今年はドイツに・で旅行に行けない!とお嘆きの皆様!
ドイツ各地がロケ地の映画を見て、旅行気分を味わってみるのはいかがでしょう?

映画と旅が好きなので、ロケ地巡りも大好き。
年末年始にかけて、いくつか大好きな映画&ロケ地をご紹介したいと思います。
まずは第一弾、ドイツ定番のクリスマス映画といえばこれ!

「Drei Haselnüsse für Aschenbrödel 灰かぶりのための3個のハシバミの実」


© MDR/WDR/DRA
1973年に、東ドイツ国営スタジオDEFAがチェコスロバキアと共作したいわゆる「シンデレラ」です。
1973年にチェコ、1974年に東ドイツ、翌年に西ドイツの映画で上映されました。
そして、舞台となっているお城は、ドレスデン近郊、四方を湖に囲まれた優美なバロック宮殿、モーリッツブルク城!

© Franco Cogoli

16世紀の狩猟城を、18世紀にザクセン王アウグスト強王が改装。全てが左右対称という現在の形になりました。アウグスト強王は、ドレスデンの美しいバロックの街並みや、マイセン陶磁器を作らせたことでも知られる王様ですが、美への執着はちょっと狂気じみていて、数多くの伝説を持つ人物でもあります。

モーリッツブルク城は、夏の夕暮れ時に水面に映る姿もそれは美しいのですが、雪景色も格別。周囲は野生の鹿や猪が生息する自然保護地区で、どこまでも続く白銀の世界に、ポッカリと浮かび上がるお城が何とも幻想的…… 
クリスマス映画の舞台にぴったりです!
毎年冬にはこの映画に関連した特別展が開催され、オリジナルのコスチュームや舞踏会のシーンを再現した展示などがも。今年はコロナ禍で展示は休止していますが、お城は雪景色が美しいので、冬がおすすめです!(行きづらくはありますが、馬車もあり!)

© Gabriele Hilsky
さて、この東独版シンデレラですが、50年近く経ったいまも、クリスマス前のアドベントの時期になるとドイツのテレビで10回以上は放映があるという大人気映画なんです。
今年はなんと19回も放映が!ほぼ毎日どこかのチャンネルでやっている計算です。凄すぎる。
しかも、この映画の人気は旧東ドイツや熟年層だけにとどまらず、西ドイツ、ゲイシーンでもカルト人気を誇る作品なんです!
この時期になるとグッズも色々出てきて、お店に並んでいます。
その魅力は一体どこにあるのか?!
ちょっと考えてみたいと思います。


© MDR/WDR/DRA

何と言っても、一番の魅力は、ガールパワー!

1970年代という時代なのか、女性の社会進出を推進していた東ドイツだからなのか?
ディズニーのシンデレラだと、継母と義理の姉妹に虐げられる健気なシンデレラが、その美しい心を見初められて魔法使いに助けてもらって、お城の舞踏会に行って王子に見初められます。
しかし、こちらの灰かぶりは「亡くなったお父さんに男の子のように育てられた」という設定。かぼちゃの馬車に乗らず、白馬の王子様も待たず、自ら白馬にまたがって森に狩りに行くんです!ステキー!

王子との初めての出会いは、
王子が狩りをしているところに雪玉をぶつけるというもの。
次の出会いは、男装して一緒に狩り。
お城の舞踏会で王子に「もう好きだって叫びたい!結婚したい!」と熱烈にプロポーズされた時のお返事は、
「花嫁の意思を聞くのを忘れてない?」と。
お姫様と王子様は幸せに暮らしましたとさ的なハッピーエンドで終わるのが残念なくらい(?)ですが、そこはこの映画らしくラストシーンの2人が象徴的なので……ぜひ、映画でご覧になってみてください。
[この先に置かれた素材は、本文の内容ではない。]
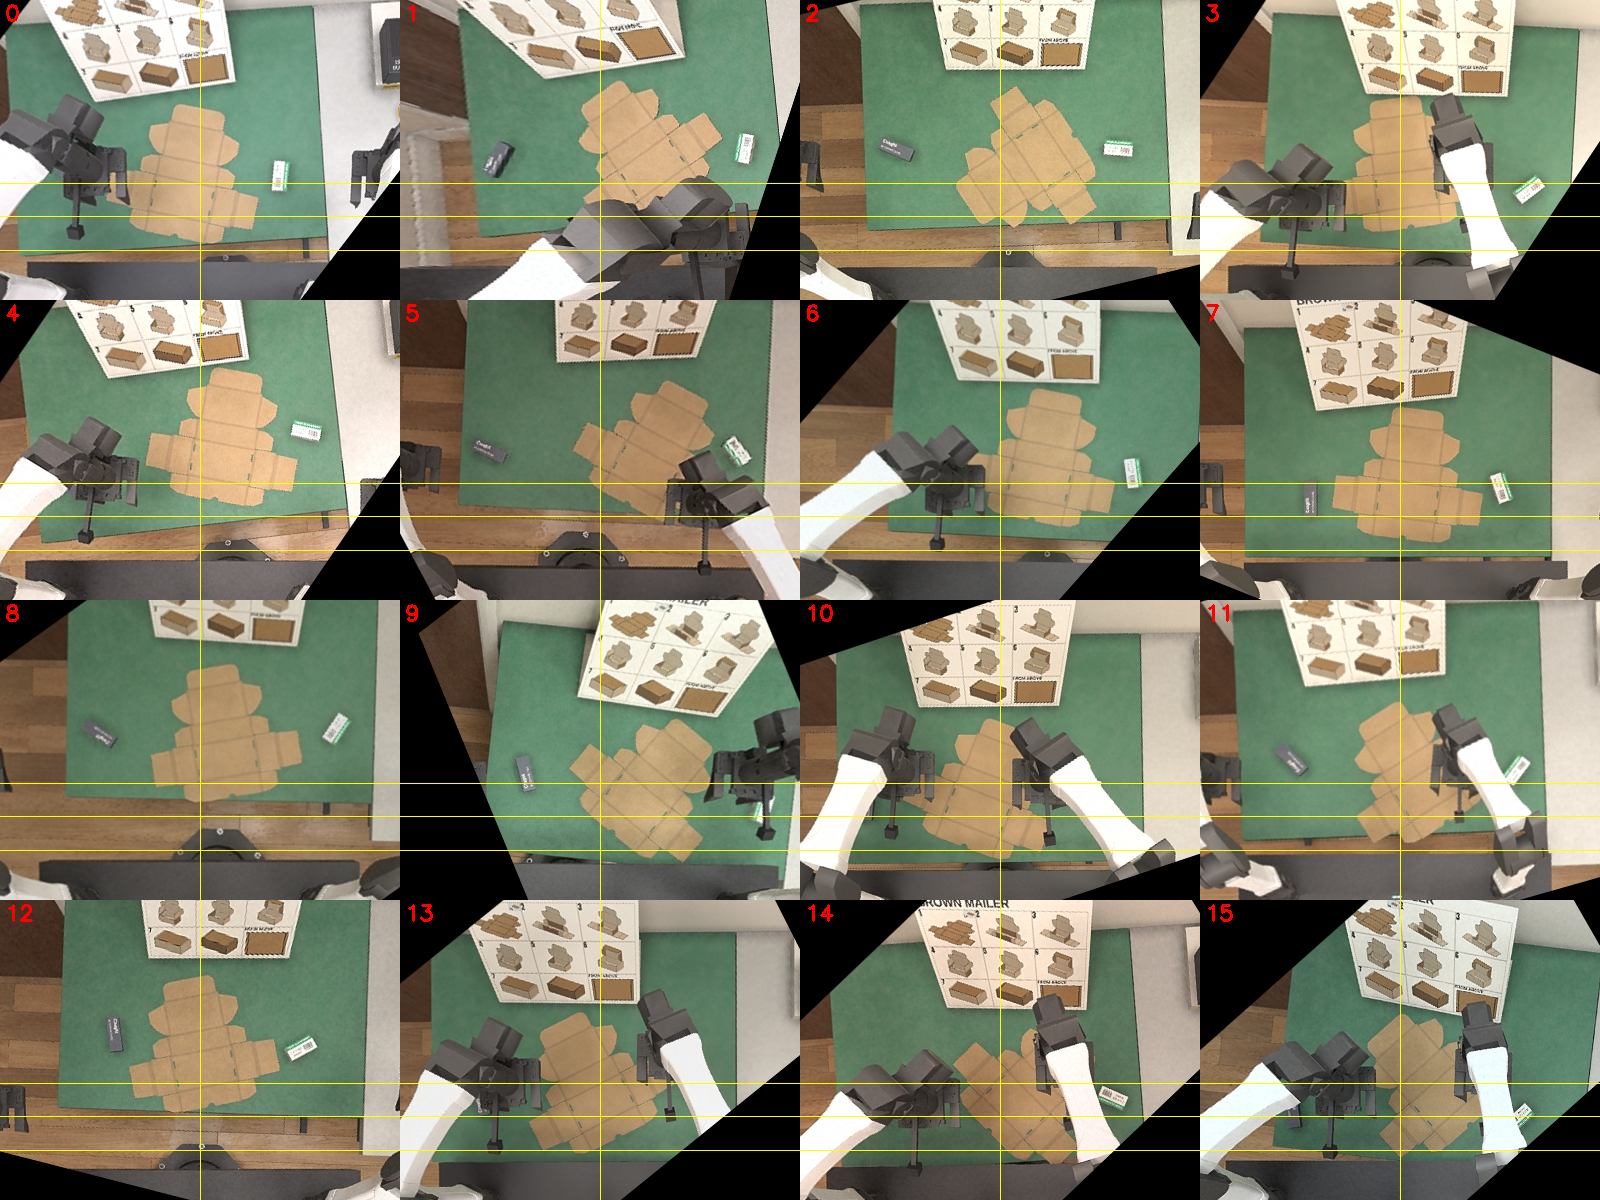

そういえば、継母も「通常は男性である」農場主を、女だてらにやっていて、何十人もの働き手を抱えている、という設定ですね。
王夫妻も妻の方が頭が切れ、手綱をしっかり握っている感じがします!


© MDR/WDR/DRA

魅力その2は、ド派手&ださカワイイ衣装

中世風の衣装ですが、灰かぶりはマタギ風毛足の長い毛皮のベストを常時着用。
さらに、願いを叶えてくれる3つのハシバミの実で、最初に願うのが狩猟用の服なんですが(ドレスじゃありません!)、右足がどんぐり柄のタイツ……!(上の写真を見てみてください〜)
王子と王子の学友たちのカボチャパンツ&タイツもさることながら、王様夫妻の衣装と巨大な帽子もすごい。一番注目なのは、継母がお城での舞踏会用に準備した巨大な帽子です。東京オリンピックのあの「かぶる傘」に似てるような?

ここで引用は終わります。